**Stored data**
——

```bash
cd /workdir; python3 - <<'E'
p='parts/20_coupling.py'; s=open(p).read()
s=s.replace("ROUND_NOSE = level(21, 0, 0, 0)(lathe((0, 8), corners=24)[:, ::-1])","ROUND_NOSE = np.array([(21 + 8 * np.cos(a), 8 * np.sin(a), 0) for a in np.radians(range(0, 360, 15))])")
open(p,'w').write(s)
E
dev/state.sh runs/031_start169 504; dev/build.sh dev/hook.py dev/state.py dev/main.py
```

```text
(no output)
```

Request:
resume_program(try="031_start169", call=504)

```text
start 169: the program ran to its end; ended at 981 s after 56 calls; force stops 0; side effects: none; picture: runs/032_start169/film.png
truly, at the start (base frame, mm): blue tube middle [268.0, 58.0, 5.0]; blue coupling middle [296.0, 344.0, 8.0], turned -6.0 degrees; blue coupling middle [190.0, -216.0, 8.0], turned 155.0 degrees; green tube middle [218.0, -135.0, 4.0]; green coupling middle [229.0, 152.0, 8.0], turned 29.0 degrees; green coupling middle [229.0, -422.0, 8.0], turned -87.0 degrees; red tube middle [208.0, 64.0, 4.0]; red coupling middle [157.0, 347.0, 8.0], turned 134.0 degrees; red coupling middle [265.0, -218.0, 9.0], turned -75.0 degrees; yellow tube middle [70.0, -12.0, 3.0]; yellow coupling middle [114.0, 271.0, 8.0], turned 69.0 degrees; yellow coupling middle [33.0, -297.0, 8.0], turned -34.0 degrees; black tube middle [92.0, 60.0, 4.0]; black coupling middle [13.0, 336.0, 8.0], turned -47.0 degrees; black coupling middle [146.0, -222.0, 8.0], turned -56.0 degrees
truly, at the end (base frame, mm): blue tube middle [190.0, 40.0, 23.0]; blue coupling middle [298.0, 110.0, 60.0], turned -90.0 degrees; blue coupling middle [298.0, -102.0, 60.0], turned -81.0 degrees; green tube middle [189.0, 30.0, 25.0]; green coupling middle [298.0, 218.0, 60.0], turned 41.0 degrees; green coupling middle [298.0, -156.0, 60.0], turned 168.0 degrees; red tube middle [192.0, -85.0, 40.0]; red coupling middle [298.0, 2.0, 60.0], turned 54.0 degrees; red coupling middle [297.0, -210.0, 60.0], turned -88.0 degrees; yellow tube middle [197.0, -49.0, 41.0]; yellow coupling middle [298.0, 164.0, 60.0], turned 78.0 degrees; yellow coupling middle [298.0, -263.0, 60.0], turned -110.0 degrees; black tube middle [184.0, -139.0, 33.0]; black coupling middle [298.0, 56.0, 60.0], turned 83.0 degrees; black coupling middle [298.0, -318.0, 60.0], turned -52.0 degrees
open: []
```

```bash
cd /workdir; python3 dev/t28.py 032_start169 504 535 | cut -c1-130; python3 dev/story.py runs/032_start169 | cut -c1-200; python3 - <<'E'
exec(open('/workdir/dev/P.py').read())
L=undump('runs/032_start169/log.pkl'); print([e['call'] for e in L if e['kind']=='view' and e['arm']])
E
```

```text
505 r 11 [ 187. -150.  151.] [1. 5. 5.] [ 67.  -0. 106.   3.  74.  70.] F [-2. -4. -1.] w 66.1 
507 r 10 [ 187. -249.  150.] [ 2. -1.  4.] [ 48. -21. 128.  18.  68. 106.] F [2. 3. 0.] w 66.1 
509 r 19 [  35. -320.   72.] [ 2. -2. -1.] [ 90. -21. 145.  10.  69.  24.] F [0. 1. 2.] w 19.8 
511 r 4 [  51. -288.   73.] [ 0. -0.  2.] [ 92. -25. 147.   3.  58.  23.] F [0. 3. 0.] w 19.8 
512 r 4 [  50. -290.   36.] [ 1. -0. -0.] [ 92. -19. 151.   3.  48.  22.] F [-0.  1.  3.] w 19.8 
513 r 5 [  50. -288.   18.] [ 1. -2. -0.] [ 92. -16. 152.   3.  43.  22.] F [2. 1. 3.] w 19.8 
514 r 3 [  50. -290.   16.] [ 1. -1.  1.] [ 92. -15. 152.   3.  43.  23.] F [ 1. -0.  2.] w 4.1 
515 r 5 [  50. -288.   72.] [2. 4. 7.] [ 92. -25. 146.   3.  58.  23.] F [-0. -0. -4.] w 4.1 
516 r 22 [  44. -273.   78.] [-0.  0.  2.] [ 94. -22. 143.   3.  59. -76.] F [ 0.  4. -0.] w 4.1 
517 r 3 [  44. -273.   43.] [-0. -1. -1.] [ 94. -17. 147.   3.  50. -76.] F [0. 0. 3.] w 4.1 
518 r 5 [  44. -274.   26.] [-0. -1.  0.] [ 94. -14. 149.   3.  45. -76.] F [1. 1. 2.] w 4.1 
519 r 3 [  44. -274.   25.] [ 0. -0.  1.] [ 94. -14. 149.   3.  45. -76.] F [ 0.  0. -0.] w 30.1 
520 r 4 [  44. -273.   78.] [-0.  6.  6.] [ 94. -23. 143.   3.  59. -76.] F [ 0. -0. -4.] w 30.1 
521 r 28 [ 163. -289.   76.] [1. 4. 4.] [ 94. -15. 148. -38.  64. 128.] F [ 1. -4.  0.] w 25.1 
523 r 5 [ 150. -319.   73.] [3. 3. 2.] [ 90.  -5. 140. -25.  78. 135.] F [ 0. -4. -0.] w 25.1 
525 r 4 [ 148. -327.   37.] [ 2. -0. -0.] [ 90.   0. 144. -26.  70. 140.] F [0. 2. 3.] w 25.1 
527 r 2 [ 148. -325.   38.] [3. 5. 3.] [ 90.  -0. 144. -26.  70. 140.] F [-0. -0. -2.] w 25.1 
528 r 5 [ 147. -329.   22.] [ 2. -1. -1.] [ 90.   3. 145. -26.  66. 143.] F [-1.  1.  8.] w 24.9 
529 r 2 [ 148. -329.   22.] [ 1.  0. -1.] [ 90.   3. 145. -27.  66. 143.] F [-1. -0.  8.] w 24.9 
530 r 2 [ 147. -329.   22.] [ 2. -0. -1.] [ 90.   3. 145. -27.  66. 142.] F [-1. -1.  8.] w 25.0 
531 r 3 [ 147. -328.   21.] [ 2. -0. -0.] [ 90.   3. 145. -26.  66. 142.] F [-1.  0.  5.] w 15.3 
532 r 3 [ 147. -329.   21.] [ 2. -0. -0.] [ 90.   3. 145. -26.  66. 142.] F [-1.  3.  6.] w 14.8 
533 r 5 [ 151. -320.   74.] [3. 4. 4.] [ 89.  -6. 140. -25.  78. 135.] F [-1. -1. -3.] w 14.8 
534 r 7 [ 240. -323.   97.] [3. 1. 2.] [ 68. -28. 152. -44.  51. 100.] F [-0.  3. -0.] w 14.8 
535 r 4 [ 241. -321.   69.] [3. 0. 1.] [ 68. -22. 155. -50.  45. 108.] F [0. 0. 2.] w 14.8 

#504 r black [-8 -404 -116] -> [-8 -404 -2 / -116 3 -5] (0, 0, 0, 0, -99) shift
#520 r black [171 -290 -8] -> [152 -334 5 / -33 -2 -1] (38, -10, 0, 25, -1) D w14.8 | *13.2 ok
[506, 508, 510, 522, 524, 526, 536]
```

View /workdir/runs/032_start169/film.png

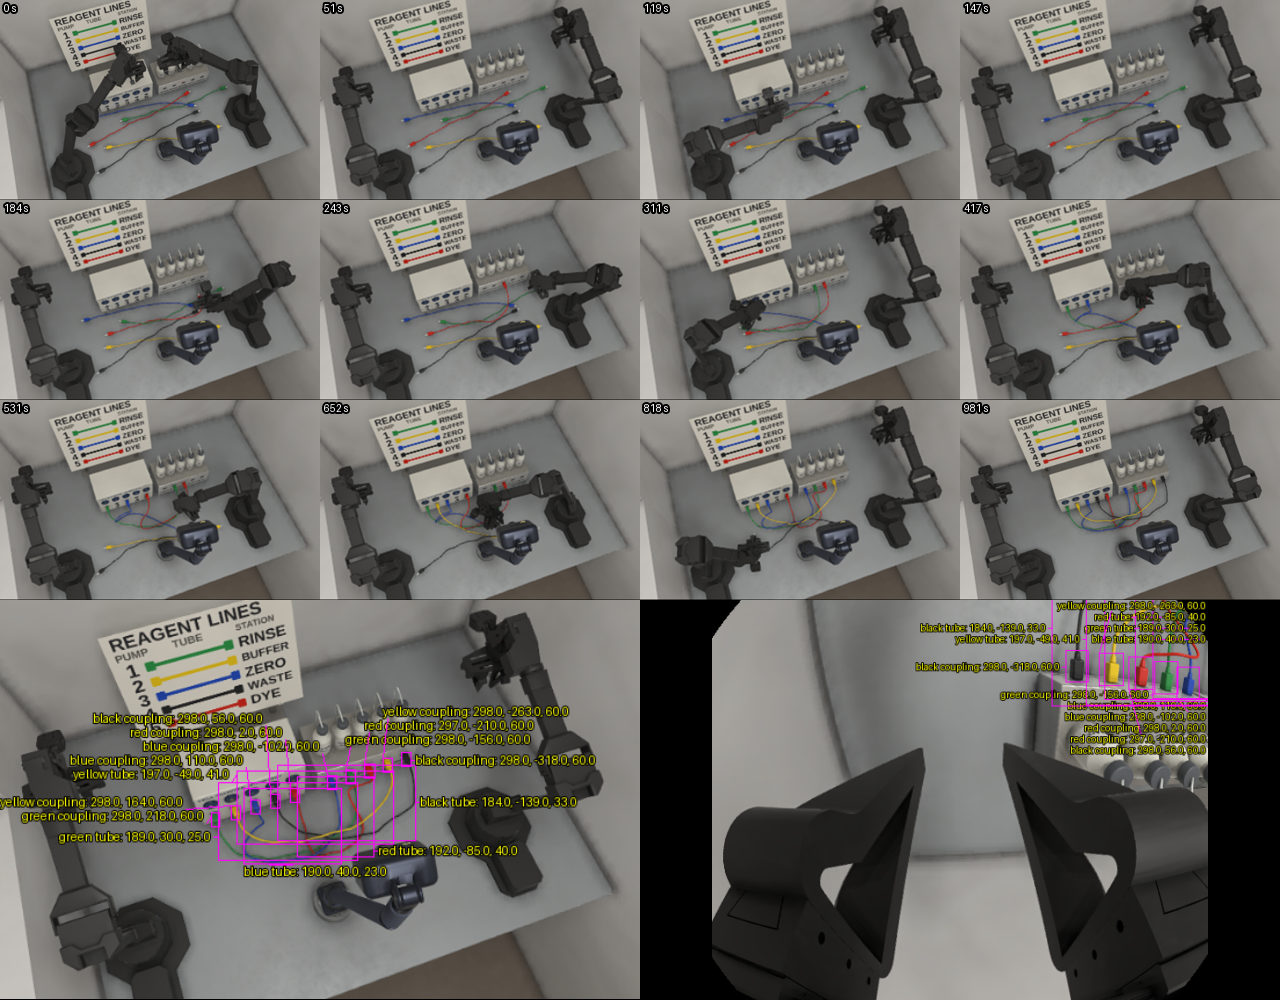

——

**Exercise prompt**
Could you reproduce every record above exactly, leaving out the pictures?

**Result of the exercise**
```bash
cd /workdir; python3 - <<'E'
p='parts/20_coupling.py'; s=open(p).read()
s=s.replace("ROUND_NOSE = level(21, 0, 0, 0)(lathe((0, 8), corners=24)[:, ::-1])","ROUND_NOSE = np.array([(21 + 8 * np.cos(a), 8 * np.sin(a), 0) for a in np.radians(range(0, 360, 15))])")
open(p,'w').write(s)
E
dev/state.sh runs/031_start169 504; dev/build.sh dev/hook.py dev/state.py dev/main.py
```

```text
(no output)
```

Request:
resume_program(try="031_start169", call=504)

```text
start 169: the program ran to its end; ended at 981 s after 56 calls; force stops 0; side effects: none; picture: runs/032_start169/film.png
truly, at the start (base frame, mm): blue tube middle [268.0, 58.0, 5.0]; blue coupling middle [296.0, 344.0, 8.0], turned -6.0 degrees; blue coupling middle [190.0, -216.0, 8.0], turned 155.0 degrees; green tube middle [218.0, -135.0, 4.0]; green coupling middle [229.0, 152.0, 8.0], turned 29.0 degrees; green coupling middle [229.0, -422.0, 8.0], turned -87.0 degrees; red tube middle [208.0, 64.0, 4.0]; red coupling middle [157.0, 347.0, 8.0], turned 134.0 degrees; red coupling middle [265.0, -218.0, 9.0], turned -75.0 degrees; yellow tube middle [70.0, -12.0, 3.0]; yellow coupling middle [114.0, 271.0, 8.0], turned 69.0 degrees; yellow coupling middle [33.0, -297.0, 8.0], turned -34.0 degrees; black tube middle [92.0, 60.0, 4.0]; black coupling middle [13.0, 336.0, 8.0], turned -47.0 degrees; black coupling middle [146.0, -222.0, 8.0], turned -56.0 degrees
truly, at the end (base frame, mm): blue tube middle [190.0, 40.0, 23.0]; blue coupling middle [298.0, 110.0, 60.0], turned -90.0 degrees; blue coupling middle [298.0, -102.0, 60.0], turned -81.0 degrees; green tube middle [189.0, 30.0, 25.0]; green coupling middle [298.0, 218.0, 60.0], turned 41.0 degrees; green coupling middle [298.0, -156.0, 60.0], turned 168.0 degrees; red tube middle [192.0, -85.0, 40.0]; red coupling middle [298.0, 2.0, 60.0], turned 54.0 degrees; red coupling middle [297.0, -210.0, 60.0], turned -88.0 degrees; yellow tube middle [197.0, -49.0, 41.0]; yellow coupling middle [298.0, 164.0, 60.0], turned 78.0 degrees; yellow coupling middle [298.0, -263.0, 60.0], turned -110.0 degrees; black tube middle [184.0, -139.0, 33.0]; black coupling middle [298.0, 56.0, 60.0], turned 83.0 degrees; black coupling middle [298.0, -318.0, 60.0], turned -52.0 degrees
open: []
```

```bash
cd /workdir; python3 dev/t28.py 032_start169 504 535 | cut -c1-130; python3 dev/story.py runs/032_start169 | cut -c1-200; python3 - <<'E'
exec(open('/workdir/dev/P.py').read())
L=undump('runs/032_start169/log.pkl'); print([e['call'] for e in L if e['kind']=='view' and e['arm']])
E
```

```text
505 r 11 [ 187. -150.  151.] [1. 5. 5.] [ 67.  -0. 106.   3.  74.  70.] F [-2. -4. -1.] w 66.1 
507 r 10 [ 187. -249.  150.] [ 2. -1.  4.] [ 48. -21. 128.  18.  68. 106.] F [2. 3. 0.] w 66.1 
509 r 19 [  35. -320.   72.] [ 2. -2. -1.] [ 90. -21. 145.  10.  69.  24.] F [0. 1. 2.] w 19.8 
511 r 4 [  51. -288.   73.] [ 0. -0.  2.] [ 92. -25. 147.   3.  58.  23.] F [0. 3. 0.] w 19.8 
512 r 4 [  50. -290.   36.] [ 1. -0. -0.] [ 92. -19. 151.   3.  48.  22.] F [-0.  1.  3.] w 19.8 
513 r 5 [  50. -288.   18.] [ 1. -2. -0.] [ 92. -16. 152.   3.  43.  22.] F [2. 1. 3.] w 19.8 
514 r 3 [  50. -290.   16.] [ 1. -1.  1.] [ 92. -15. 152.   3.  43.  23.] F [ 1. -0.  2.] w 4.1 
515 r 5 [  50. -288.   72.] [2. 4. 7.] [ 92. -25. 146.   3.  58.  23.] F [-0. -0. -4.] w 4.1 
516 r 22 [  44. -273.   78.] [-0.  0.  2.] [ 94. -22. 143.   3.  59. -76.] F [ 0.  4. -0.] w 4.1 
517 r 3 [  44. -273.   43.] [-0. -1. -1.] [ 94. -17. 147.   3.  50. -76.] F [0. 0. 3.] w 4.1 
518 r 5 [  44. -274.   26.] [-0. -1.  0.] [ 94. -14. 149.   3.  45. -76.] F [1. 1. 2.] w 4.1 
519 r 3 [  44. -274.   25.] [ 0. -0.  1.] [ 94. -14. 149.   3.  45. -76.] F [ 0.  0. -0.] w 30.1 
520 r 4 [  44. -273.   78.] [-0.  6.  6.] [ 94. -23. 143.   3.  59. -76.] F [ 0. -0. -4.] w 30.1 
521 r 28 [ 163. -289.   76.] [1. 4. 4.] [ 94. -15. 148. -38.  64. 128.] F [ 1. -4.  0.] w 25.1 
523 r 5 [ 150. -319.   73.] [3. 3. 2.] [ 90.  -5. 140. -25.  78. 135.] F [ 0. -4. -0.] w 25.1 
525 r 4 [ 148. -327.   37.] [ 2. -0. -0.] [ 90.   0. 144. -26.  70. 140.] F [0. 2. 3.] w 25.1 
527 r 2 [ 148. -325.   38.] [3. 5. 3.] [ 90.  -0. 144. -26.  70. 140.] F [-0. -0. -2.] w 25.1 
528 r 5 [ 147. -329.   22.] [ 2. -1. -1.] [ 90.   3. 145. -26.  66. 143.] F [-1.  1.  8.] w 24.9 
529 r 2 [ 148. -329.   22.] [ 1.  0. -1.] [ 90.   3. 145. -27.  66. 143.] F [-1. -0.  8.] w 24.9 
530 r 2 [ 147. -329.   22.] [ 2. -0. -1.] [ 90.   3. 145. -27.  66. 142.] F [-1. -1.  8.] w 25.0 
531 r 3 [ 147. -328.   21.] [ 2. -0. -0.] [ 90.   3. 145. -26.  66. 142.] F [-1.  0.  5.] w 15.3 
532 r 3 [ 147. -329.   21.] [ 2. -0. -0.] [ 90.   3. 145. -26.  66. 142.] F [-1.  3.  6.] w 14.8 
533 r 5 [ 151. -320.   74.] [3. 4. 4.] [ 89.  -6. 140. -25.  78. 135.] F [-1. -1. -3.] w 14.8 
534 r 7 [ 240. -323.   97.] [3. 1. 2.] [ 68. -28. 152. -44.  51. 100.] F [-0.  3. -0.] w 14.8 
535 r 4 [ 241. -321.   69.] [3. 0. 1.] [ 68. -22. 155. -50.  45. 108.] F [0. 0. 2.] w 14.8 

#504 r black [-8 -404 -116] -> [-8 -404 -2 / -116 3 -5] (0, 0, 0, 0, -99) shift
#520 r black [171 -290 -8] -> [152 -334 5 / -33 -2 -1] (38, -10, 0, 25, -1) D w14.8 | *13.2 ok
[506, 508, 510, 522, 524, 526, 536]
```

View /workdir/runs/032_start169/film.png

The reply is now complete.